I spent a lot of time this week (unintentionally) tuned into Salesforce.com CEO Marc Benioff’s extremely enthusiastic – and extremely long – DreamForce keynote address and (intentionally) thinking about the implications of the company’s ‘biggest breakthrough ever’ which is destined to ‘revolutionize the workplace’. The announcement of Salesforce Chatter – the company’s newly announced Collaboration Cloud platform.
Yet here at SiliconANGLE, at what I consider to be the pre-eminent site for cutting edge thinking on everything ‘2.0’, I was surprised to find – nothing. Crickets. No chatter on Chatter.
My fellow Enterprise Irregulars have certainly had plenty to say. Paul Greenberg, Susan Scrupski, Dion Hinchcliffe, Dennis Moore and others were tweeting from the event, and both Brian Sommer and Michael Krigsman wrote relatively positive posts. Generally speaking, the thinking of the group from both public posts and private discussions seems to be that Chatter is well-positioned to be both a validation and a driver of mainstream adoption of Enterprise 2.0.
Yet, as Jennifer Leggio pointed out in a recent post, Chatter competitors such as Yammer have been in the market for some time but have seen weak – at best – adoption.
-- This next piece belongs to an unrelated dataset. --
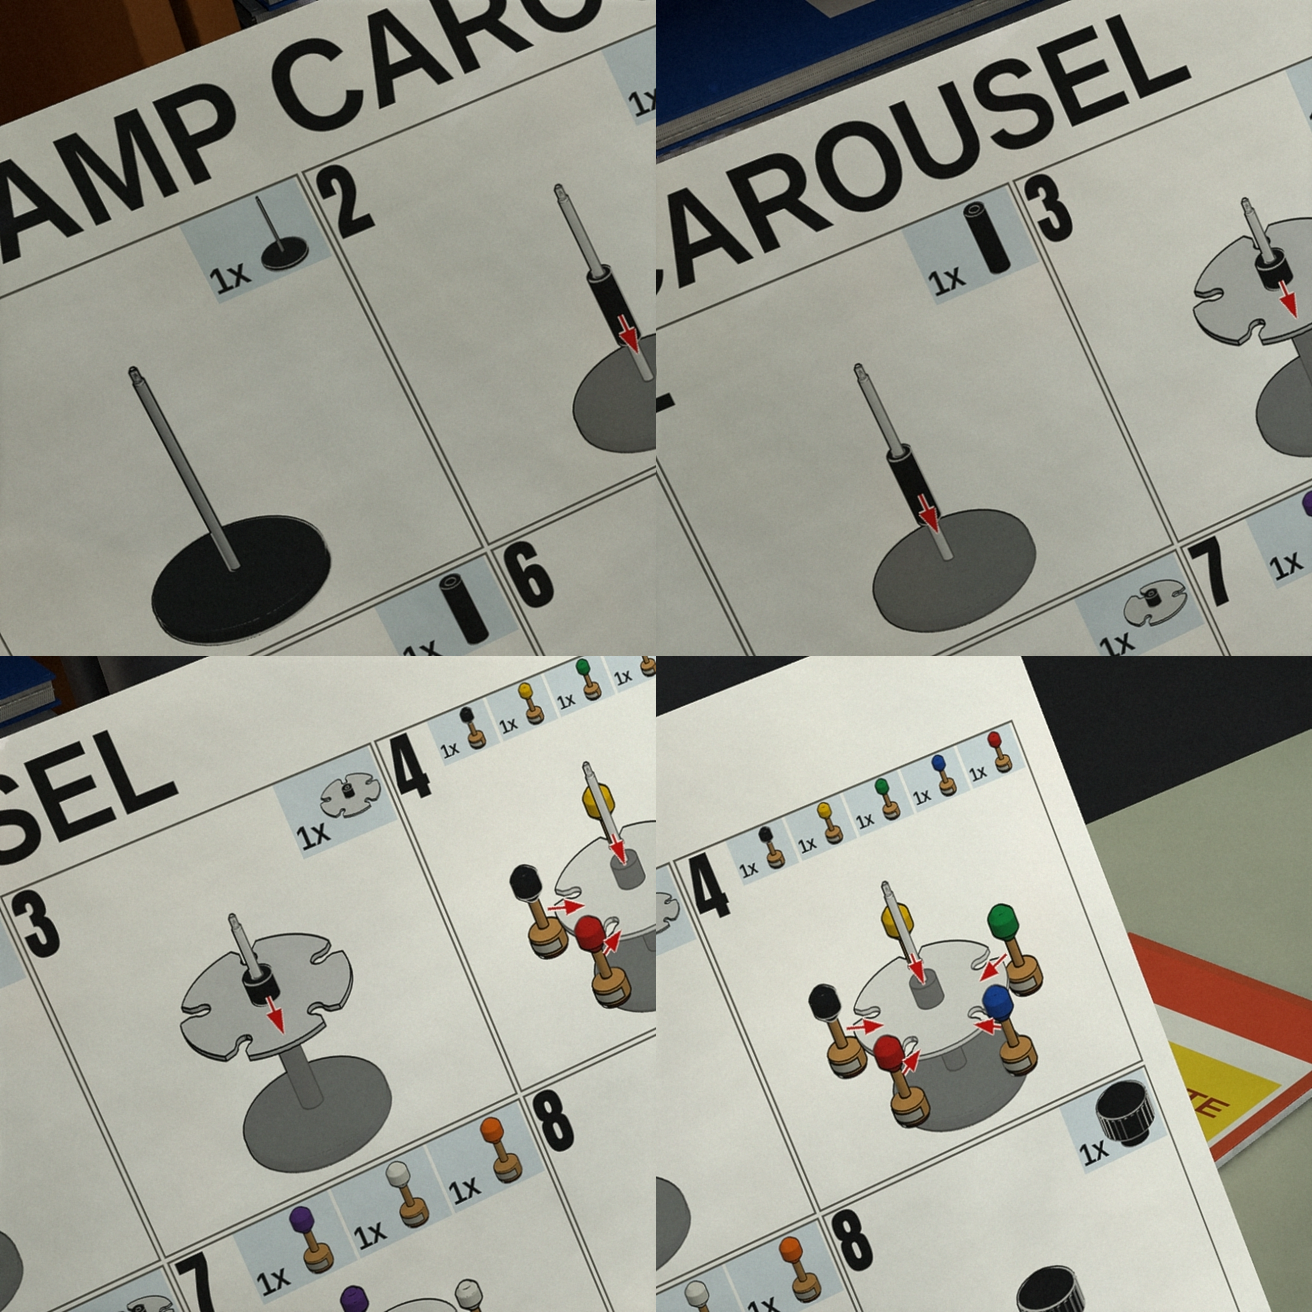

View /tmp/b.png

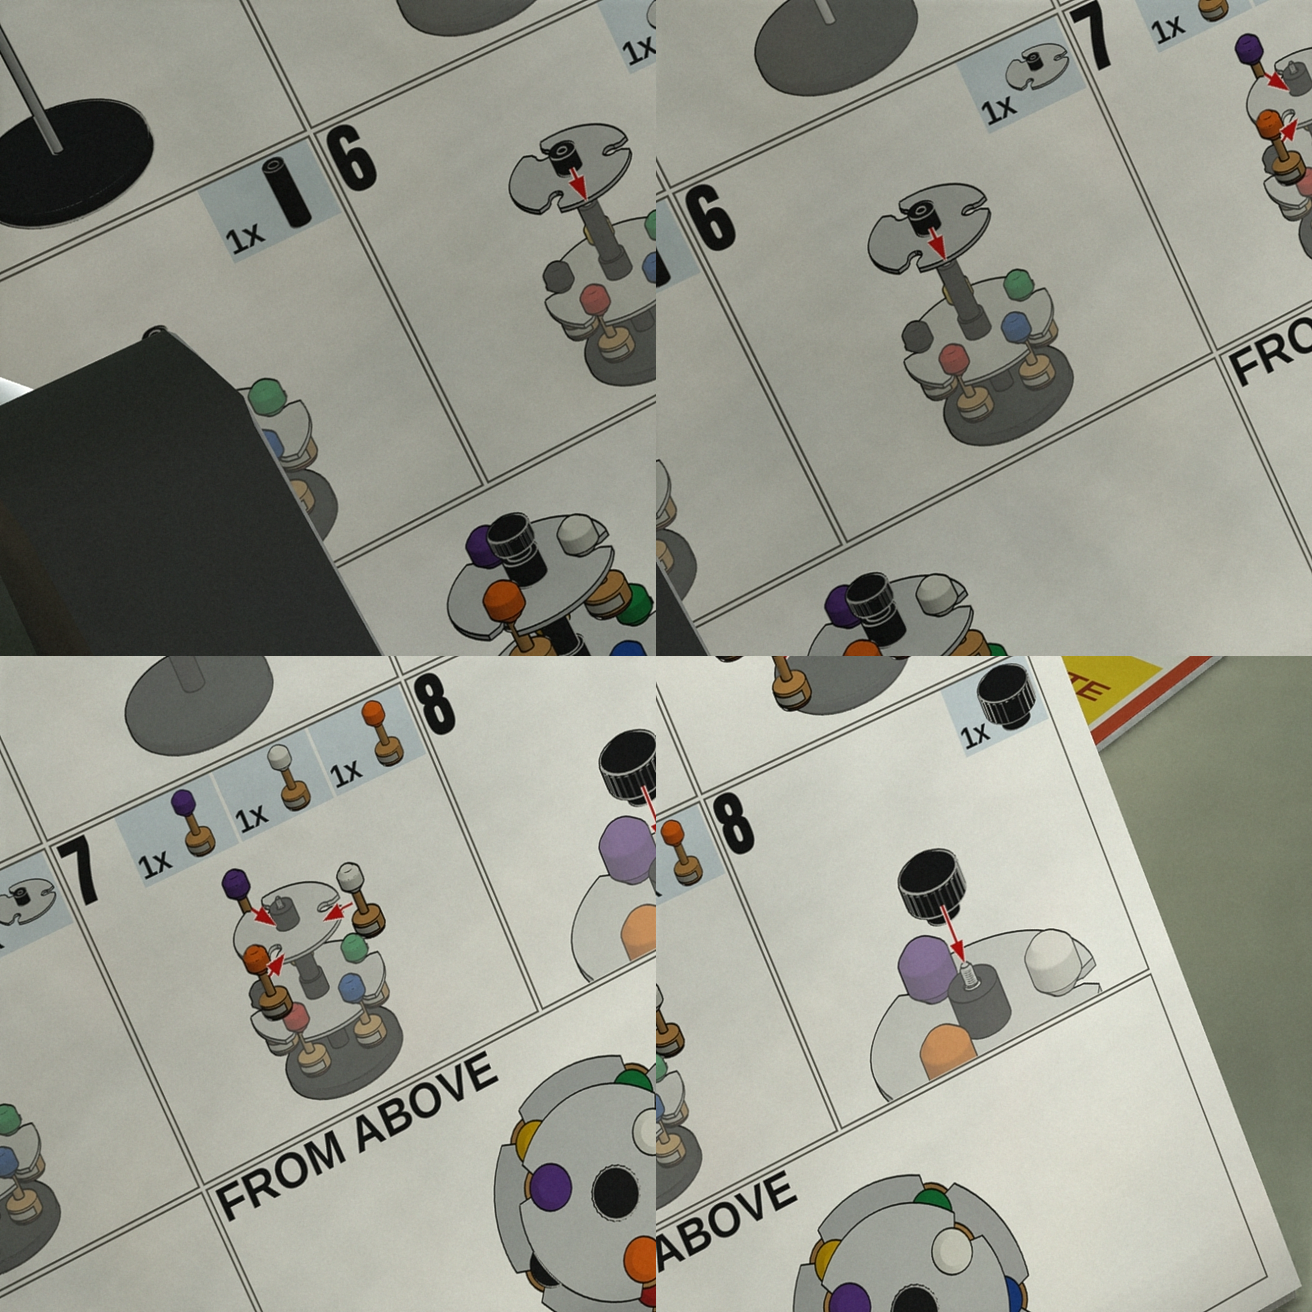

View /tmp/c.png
And as Charlie Wood mentioned in a private Irregulars discussion, the idea of applications ‘chatting’ isn’t particularly new either – having been available for quite some time via RSS and other means, yet has met with lukewarm – at best – adoption.
Personally, I am anxious to see what adoption looks like – whether Chatter is really the validation of Enterprise 2.0 that many are looking for. As I mentioned in a Focus discussion this week, Salesforce.com has done a nice job packaging up Social capabilities around Enterprise applications (most notably, of course, their own). Chatter appears to have solved the ‘integration of point solutions’ barrier for enterprise social networking – now it’s just a matter of seeing who actually uses it.
Of course, there remains the barrier of cultural issues surrounding social networking in the enterprise – do companies really want to make it easier for the employees to access these networks – and what is the perceived value (positive or negative) of enterprise social networking?
Since Chatter won’t be in-market until next year, at this point all we have is chatter to decide whether it’s truly a big deal – or not.
So let’s have at it – what does the SiliconANGLE community think? Do you see your company actually using Chatter? Will it really ‘revolutionize how the enterprise communicates’? Does this announcement ‘validate’ Enterprise 2.0?
Or has Marc Benioff’s hyperbole exceeded the reality of ‘Enterprise 2.0’?
Is Chatter just chatter? Or is it for real?